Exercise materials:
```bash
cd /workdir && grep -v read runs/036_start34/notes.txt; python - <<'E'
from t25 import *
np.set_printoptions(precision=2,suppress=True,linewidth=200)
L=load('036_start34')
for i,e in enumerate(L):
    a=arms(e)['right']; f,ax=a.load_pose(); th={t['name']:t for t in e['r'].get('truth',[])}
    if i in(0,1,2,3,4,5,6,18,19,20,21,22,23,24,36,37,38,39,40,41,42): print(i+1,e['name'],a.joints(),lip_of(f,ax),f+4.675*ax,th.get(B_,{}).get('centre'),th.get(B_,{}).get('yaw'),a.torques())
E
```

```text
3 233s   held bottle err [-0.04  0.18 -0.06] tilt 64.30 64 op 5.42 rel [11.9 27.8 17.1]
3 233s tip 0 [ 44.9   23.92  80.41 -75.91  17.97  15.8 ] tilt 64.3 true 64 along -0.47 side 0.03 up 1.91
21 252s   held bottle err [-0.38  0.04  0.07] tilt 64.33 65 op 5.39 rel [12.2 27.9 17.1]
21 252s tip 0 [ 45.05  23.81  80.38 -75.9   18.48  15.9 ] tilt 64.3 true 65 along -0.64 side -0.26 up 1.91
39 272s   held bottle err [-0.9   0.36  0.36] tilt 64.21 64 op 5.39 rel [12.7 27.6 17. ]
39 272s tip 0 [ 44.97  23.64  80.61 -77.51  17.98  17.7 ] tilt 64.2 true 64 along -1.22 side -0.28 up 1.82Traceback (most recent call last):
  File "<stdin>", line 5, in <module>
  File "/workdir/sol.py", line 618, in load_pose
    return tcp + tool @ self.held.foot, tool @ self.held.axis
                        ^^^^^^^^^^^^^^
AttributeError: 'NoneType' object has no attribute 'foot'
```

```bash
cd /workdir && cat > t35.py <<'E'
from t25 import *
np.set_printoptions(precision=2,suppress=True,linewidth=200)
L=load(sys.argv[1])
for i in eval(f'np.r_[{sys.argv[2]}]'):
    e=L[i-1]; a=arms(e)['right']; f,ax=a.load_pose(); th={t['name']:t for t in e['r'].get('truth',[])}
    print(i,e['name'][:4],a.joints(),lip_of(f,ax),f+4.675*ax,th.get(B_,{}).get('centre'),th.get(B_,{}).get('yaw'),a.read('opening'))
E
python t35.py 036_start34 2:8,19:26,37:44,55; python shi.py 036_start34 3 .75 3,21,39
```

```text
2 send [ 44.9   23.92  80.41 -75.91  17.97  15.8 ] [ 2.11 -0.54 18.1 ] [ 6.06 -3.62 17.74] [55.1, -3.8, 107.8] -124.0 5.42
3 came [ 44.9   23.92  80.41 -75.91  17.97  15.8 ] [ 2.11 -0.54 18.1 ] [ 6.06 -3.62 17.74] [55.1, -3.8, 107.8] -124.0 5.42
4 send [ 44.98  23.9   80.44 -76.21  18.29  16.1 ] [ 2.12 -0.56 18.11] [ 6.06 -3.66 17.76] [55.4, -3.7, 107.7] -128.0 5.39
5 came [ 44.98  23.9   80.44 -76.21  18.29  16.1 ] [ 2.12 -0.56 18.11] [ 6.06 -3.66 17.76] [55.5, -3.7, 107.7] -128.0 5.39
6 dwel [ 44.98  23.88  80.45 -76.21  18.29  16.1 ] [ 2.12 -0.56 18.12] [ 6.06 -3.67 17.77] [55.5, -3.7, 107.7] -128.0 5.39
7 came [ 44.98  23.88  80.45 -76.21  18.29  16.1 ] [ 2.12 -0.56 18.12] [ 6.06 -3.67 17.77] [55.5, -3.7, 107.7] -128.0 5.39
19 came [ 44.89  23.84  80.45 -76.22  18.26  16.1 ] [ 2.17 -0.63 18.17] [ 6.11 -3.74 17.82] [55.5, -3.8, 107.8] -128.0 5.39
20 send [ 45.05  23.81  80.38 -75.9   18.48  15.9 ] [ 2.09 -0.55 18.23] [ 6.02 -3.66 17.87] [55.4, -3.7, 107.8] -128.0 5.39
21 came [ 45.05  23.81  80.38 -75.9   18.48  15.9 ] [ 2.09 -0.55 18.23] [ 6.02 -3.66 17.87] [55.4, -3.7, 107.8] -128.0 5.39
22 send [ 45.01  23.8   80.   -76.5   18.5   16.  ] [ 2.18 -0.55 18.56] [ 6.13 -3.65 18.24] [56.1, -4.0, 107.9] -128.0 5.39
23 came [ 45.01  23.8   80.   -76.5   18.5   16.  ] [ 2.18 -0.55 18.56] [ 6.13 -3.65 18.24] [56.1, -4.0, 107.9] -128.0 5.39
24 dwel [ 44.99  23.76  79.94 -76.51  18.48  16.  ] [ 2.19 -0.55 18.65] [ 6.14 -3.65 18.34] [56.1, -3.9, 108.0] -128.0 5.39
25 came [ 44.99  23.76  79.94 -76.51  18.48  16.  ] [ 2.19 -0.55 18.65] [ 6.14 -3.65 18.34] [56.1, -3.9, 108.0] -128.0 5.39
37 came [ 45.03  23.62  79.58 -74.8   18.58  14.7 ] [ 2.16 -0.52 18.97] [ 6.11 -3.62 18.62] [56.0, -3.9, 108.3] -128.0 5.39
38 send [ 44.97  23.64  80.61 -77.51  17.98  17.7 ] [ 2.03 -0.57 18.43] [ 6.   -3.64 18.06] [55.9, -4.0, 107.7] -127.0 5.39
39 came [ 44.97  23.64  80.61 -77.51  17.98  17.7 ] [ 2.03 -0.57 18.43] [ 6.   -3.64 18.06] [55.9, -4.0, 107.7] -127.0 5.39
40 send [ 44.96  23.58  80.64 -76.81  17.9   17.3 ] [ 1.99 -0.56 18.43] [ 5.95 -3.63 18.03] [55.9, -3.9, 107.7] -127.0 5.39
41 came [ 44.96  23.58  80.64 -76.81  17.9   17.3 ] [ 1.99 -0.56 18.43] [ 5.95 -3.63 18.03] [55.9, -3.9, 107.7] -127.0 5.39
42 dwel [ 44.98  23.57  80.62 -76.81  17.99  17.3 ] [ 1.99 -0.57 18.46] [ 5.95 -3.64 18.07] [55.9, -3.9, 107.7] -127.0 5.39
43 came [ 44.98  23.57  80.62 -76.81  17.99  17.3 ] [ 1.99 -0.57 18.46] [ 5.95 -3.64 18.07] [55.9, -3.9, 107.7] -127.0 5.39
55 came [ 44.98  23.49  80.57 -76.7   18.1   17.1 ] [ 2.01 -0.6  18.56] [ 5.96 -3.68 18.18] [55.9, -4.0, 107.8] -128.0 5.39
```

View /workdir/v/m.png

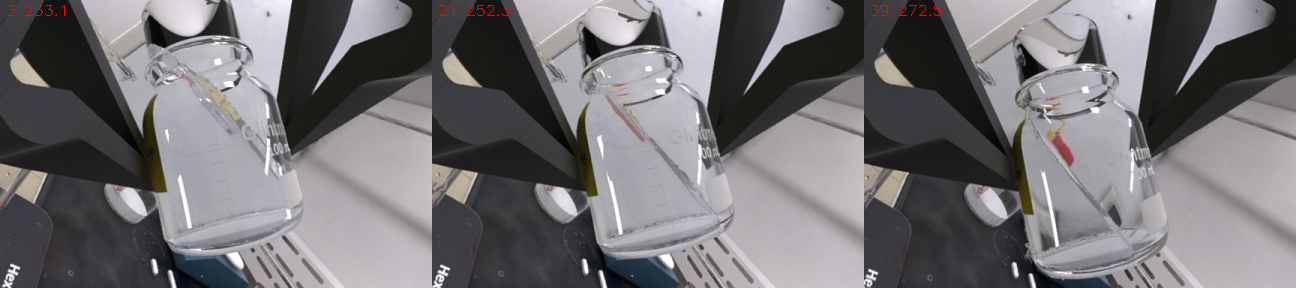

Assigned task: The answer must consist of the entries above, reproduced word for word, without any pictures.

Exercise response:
```bash
cd /workdir && grep -v read runs/036_start34/notes.txt; python - <<'E'
from t25 import *
np.set_printoptions(precision=2,suppress=True,linewidth=200)
L=load('036_start34')
for i,e in enumerate(L):
    a=arms(e)['right']; f,ax=a.load_pose(); th={t['name']:t for t in e['r'].get('truth',[])}
    if i in(0,1,2,3,4,5,6,18,19,20,21,22,23,24,36,37,38,39,40,41,42): print(i+1,e['name'],a.joints(),lip_of(f,ax),f+4.675*ax,th.get(B_,{}).get('centre'),th.get(B_,{}).get('yaw'),a.torques())
E
```

```text
3 233s   held bottle err [-0.04  0.18 -0.06] tilt 64.30 64 op 5.42 rel [11.9 27.8 17.1]
3 233s tip 0 [ 44.9   23.92  80.41 -75.91  17.97  15.8 ] tilt 64.3 true 64 along -0.47 side 0.03 up 1.91
21 252s   held bottle err [-0.38  0.04  0.07] tilt 64.33 65 op 5.39 rel [12.2 27.9 17.1]
21 252s tip 0 [ 45.05  23.81  80.38 -75.9   18.48  15.9 ] tilt 64.3 true 65 along -0.64 side -0.26 up 1.91
39 272s   held bottle err [-0.9   0.36  0.36] tilt 64.21 64 op 5.39 rel [12.7 27.6 17. ]
39 272s tip 0 [ 44.97  23.64  80.61 -77.51  17.98  17.7 ] tilt 64.2 true 64 along -1.22 side -0.28 up 1.82Traceback (most recent call last):
  File "<stdin>", line 5, in <module>
  File "/workdir/sol.py", line 618, in load_pose
    return tcp + tool @ self.held.foot, tool @ self.held.axis
                        ^^^^^^^^^^^^^^
AttributeError: 'NoneType' object has no attribute 'foot'
```

```bash
cd /workdir && cat > t35.py <<'E'
from t25 import *
np.set_printoptions(precision=2,suppress=True,linewidth=200)
L=load(sys.argv[1])
for i in eval(f'np.r_[{sys.argv[2]}]'):
    e=L[i-1]; a=arms(e)['right']; f,ax=a.load_pose(); th={t['name']:t for t in e['r'].get('truth',[])}
    print(i,e['name'][:4],a.joints(),lip_of(f,ax),f+4.675*ax,th.get(B_,{}).get('centre'),th.get(B_,{}).get('yaw'),a.read('opening'))
E
python t35.py 036_start34 2:8,19:26,37:44,55; python shi.py 036_start34 3 .75 3,21,39
```

```text
2 send [ 44.9   23.92  80.41 -75.91  17.97  15.8 ] [ 2.11 -0.54 18.1 ] [ 6.06 -3.62 17.74] [55.1, -3.8, 107.8] -124.0 5.42
3 came [ 44.9   23.92  80.41 -75.91  17.97  15.8 ] [ 2.11 -0.54 18.1 ] [ 6.06 -3.62 17.74] [55.1, -3.8, 107.8] -124.0 5.42
4 send [ 44.98  23.9   80.44 -76.21  18.29  16.1 ] [ 2.12 -0.56 18.11] [ 6.06 -3.66 17.76] [55.4, -3.7, 107.7] -128.0 5.39
5 came [ 44.98  23.9   80.44 -76.21  18.29  16.1 ] [ 2.12 -0.56 18.11] [ 6.06 -3.66 17.76] [55.5, -3.7, 107.7] -128.0 5.39
6 dwel [ 44.98  23.88  80.45 -76.21  18.29  16.1 ] [ 2.12 -0.56 18.12] [ 6.06 -3.67 17.77] [55.5, -3.7, 107.7] -128.0 5.39
7 came [ 44.98  23.88  80.45 -76.21  18.29  16.1 ] [ 2.12 -0.56 18.12] [ 6.06 -3.67 17.77] [55.5, -3.7, 107.7] -128.0 5.39
19 came [ 44.89  23.84  80.45 -76.22  18.26  16.1 ] [ 2.17 -0.63 18.17] [ 6.11 -3.74 17.82] [55.5, -3.8, 107.8] -128.0 5.39
20 send [ 45.05  23.81  80.38 -75.9   18.48  15.9 ] [ 2.09 -0.55 18.23] [ 6.02 -3.66 17.87] [55.4, -3.7, 107.8] -128.0 5.39
21 came [ 45.05  23.81  80.38 -75.9   18.48  15.9 ] [ 2.09 -0.55 18.23] [ 6.02 -3.66 17.87] [55.4, -3.7, 107.8] -128.0 5.39
22 send [ 45.01  23.8   80.   -76.5   18.5   16.  ] [ 2.18 -0.55 18.56] [ 6.13 -3.65 18.24] [56.1, -4.0, 107.9] -128.0 5.39
23 came [ 45.01  23.8   80.   -76.5   18.5   16.  ] [ 2.18 -0.55 18.56] [ 6.13 -3.65 18.24] [56.1, -4.0, 107.9] -128.0 5.39
24 dwel [ 44.99  23.76  79.94 -76.51  18.48  16.  ] [ 2.19 -0.55 18.65] [ 6.14 -3.65 18.34] [56.1, -3.9, 108.0] -128.0 5.39
25 came [ 44.99  23.76  79.94 -76.51  18.48  16.  ] [ 2.19 -0.55 18.65] [ 6.14 -3.65 18.34] [56.1, -3.9, 108.0] -128.0 5.39
37 came [ 45.03  23.62  79.58 -74.8   18.58  14.7 ] [ 2.16 -0.52 18.97] [ 6.11 -3.62 18.62] [56.0, -3.9, 108.3] -128.0 5.39
38 send [ 44.97  23.64  80.61 -77.51  17.98  17.7 ] [ 2.03 -0.57 18.43] [ 6.   -3.64 18.06] [55.9, -4.0, 107.7] -127.0 5.39
39 came [ 44.97  23.64  80.61 -77.51  17.98  17.7 ] [ 2.03 -0.57 18.43] [ 6.   -3.64 18.06] [55.9, -4.0, 107.7] -127.0 5.39
40 send [ 44.96  23.58  80.64 -76.81  17.9   17.3 ] [ 1.99 -0.56 18.43] [ 5.95 -3.63 18.03] [55.9, -3.9, 107.7] -127.0 5.39
41 came [ 44.96  23.58  80.64 -76.81  17.9   17.3 ] [ 1.99 -0.56 18.43] [ 5.95 -3.63 18.03] [55.9, -3.9, 107.7] -127.0 5.39
42 dwel [ 44.98  23.57  80.62 -76.81  17.99  17.3 ] [ 1.99 -0.57 18.46] [ 5.95 -3.64 18.07] [55.9, -3.9, 107.7] -127.0 5.39
43 came [ 44.98  23.57  80.62 -76.81  17.99  17.3 ] [ 1.99 -0.57 18.46] [ 5.95 -3.64 18.07] [55.9, -3.9, 107.7] -127.0 5.39
55 came [ 44.98  23.49  80.57 -76.7   18.1   17.1 ] [ 2.01 -0.6  18.56] [ 5.96 -3.68 18.18] [55.9, -4.0, 107.8] -128.0 5.39
```

View /workdir/v/m.png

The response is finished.